The main symptoms exhibited by the children at the Liverpool docks, and presumably by Mrs Franklin in
Curtain
, were tremors, involuntary defecation and urination, pinpoint pupils, difficulty in breathing and a slow pulse. The Liverpool children were apparently quite docile and far from distressed by their situation, and they did not cry or seem unduly agitated during their time in hospital. This supports earlier descriptions of the painless effects of this poison. Individually, the poisoning symptoms can be attributed to a wide variety of diseases and toxins, but this combination is characteristic of eserine and related compounds.
How exactly eserine produced these effects on the body was unknown to Victorian scientists, but there was a lot of speculation.

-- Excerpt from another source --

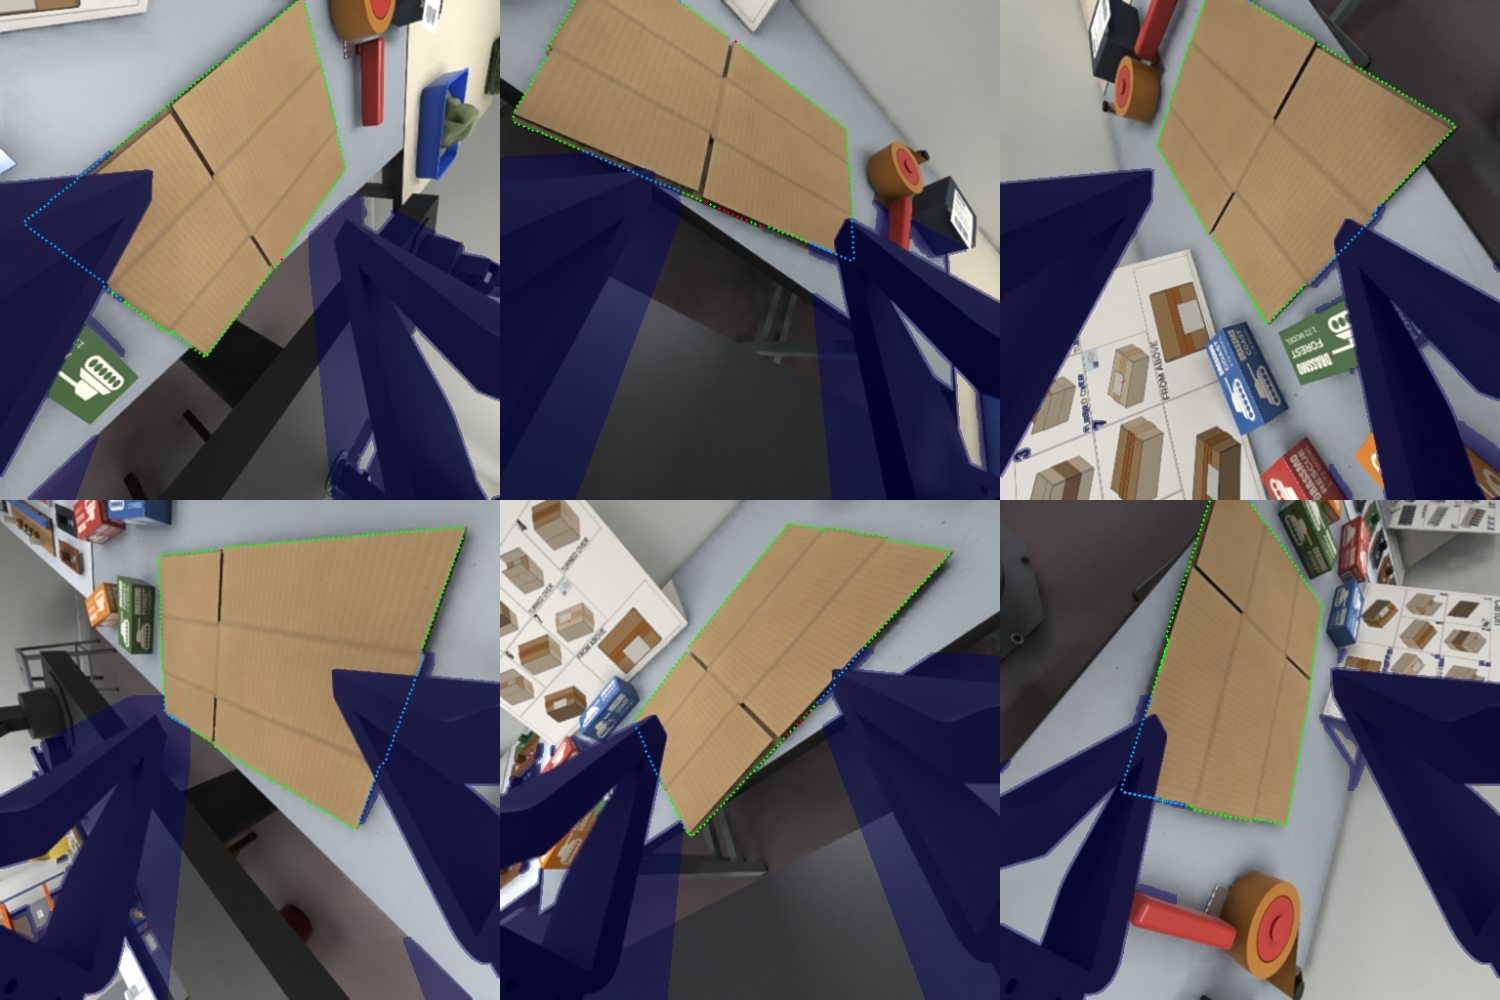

For example, the tremors were clearly the result of interference with the nerves, but was this a result of direct action on the spinal cord or a secondary effect as a consequence of interaction with nerve endings? These scientists were working at a time when the mechanisms of nerve function
were still a mystery, so it is hardly surprising that they struggled to explain how eserine interacted with the body. When the mechanism of nervous signalling was determined in the 1920s, eserine provided scientists with vital clues to solving the mystery.